13. The acoustic anti-transient-masking transform system as recited in claim 9 wherein said conversion subsystem is further configured to compute said difference impulse response by subtracting said second sampled output from said first sampled output.

14. The acoustic anti-transient-masking transform system as recited in claim 9 wherein said conversion subsystem is further configured to convert said difference impulse response by applying a Fast Fourier Transform to said difference impulse response.

15. The acoustic anti-transient-masking transform system as recited in claim 9 further comprising a modification subsystem configured to multiply an audio stream from said uncompensated audio component by said acoustic anti-transient-masking transform to compensate for effects of said undesired vibrations impinging said uncompensated audio component.

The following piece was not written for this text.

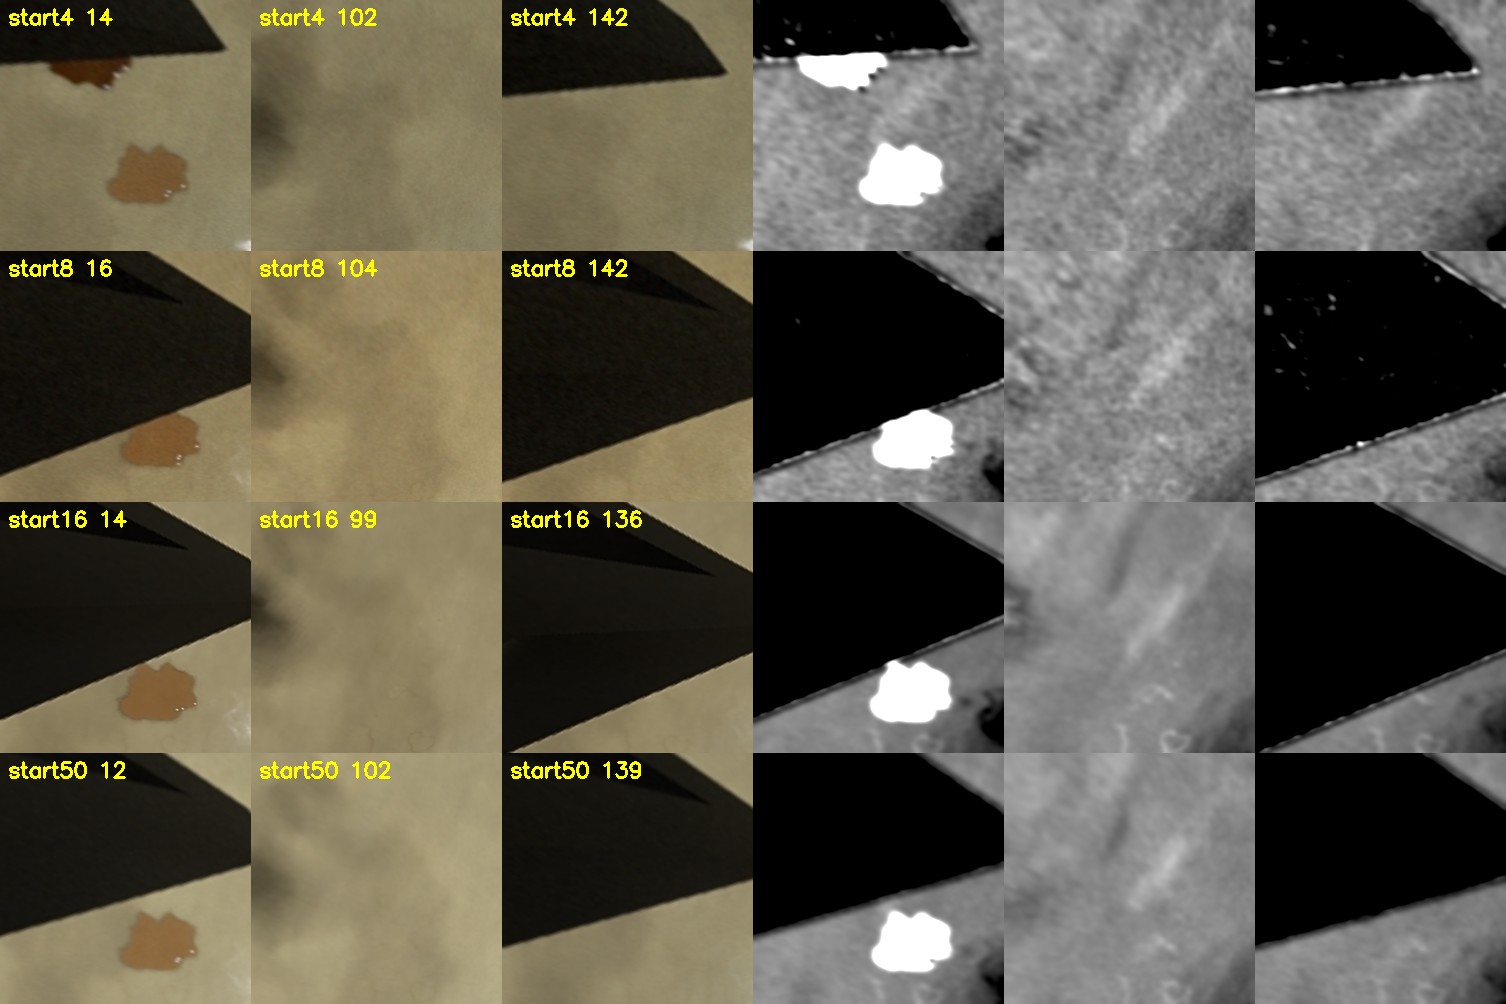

16. The acoustic anti-transient-masking transform system as recited in claim 9 wherein said audio component is selected from the group consisting of:

a microphone in a microphone holder,

a digital recording device employing an analog-to-digital converter,

a digital playback device employing a digital-to-analog converter,

a receiver,

an amplifier,

an audio recording system,

an equalizer, and

a public address system.

17. The acoustic anti-transient-masking transform system as recited in claim 9 wherein said conversion subsystem is configured to apply a transform to said first and second sampled outputs to produce a first and second transformed signals, and compute a difference between said first and second transformed signals to generate said signal representing said acoustic anti-transient-masking transform.

18. A method of compensating an audio signal for effects of undesired vibrations, comprising:

determining a type of undesired vibration compensation to apply to said audio signal;

retrieving an acoustic anti-transient-masking transform associated with said type of undesired vibration compensation; and

multiplying said audio signal by said acoustic anti-transient-masking transform to generate an output signal compensated for effects of said undesired vibrations.

19. The method as recited in claim 18 wherein said type of undesired vibration compensation is selected from the group consisting of:

a recording undesired vibration compensation,

a post-recorded undesired vibration compensation,

an audio component undesired vibration compensation, and

a sound amplification undesired vibration compensation.

20. The method as recited in claim 18 wherein said determining said type of undesired vibration compensation includes:

employing multiple acoustic anti-transient-masking transforms having various types of undesired vibration compensations;

obtaining a sample of said audio signal; and

determining which one of said multiple acoustic anti-transient-masking transforms produces the greatest dynamic range for said sample;

21. The method as recited in claim 18 wherein said multiplying said audio signal includes employing an amplitude offset, a phase offset, or a null spacing percentage to adjust said acoustic anti-transient-masking transform.

22. The method as recited in claim 18 wherein said method is performed in a batch mode.

23. The method as recited in claim 18 wherein said determining, said retrieving and said multiplying is performed for a plurality of undesired vibration compensations.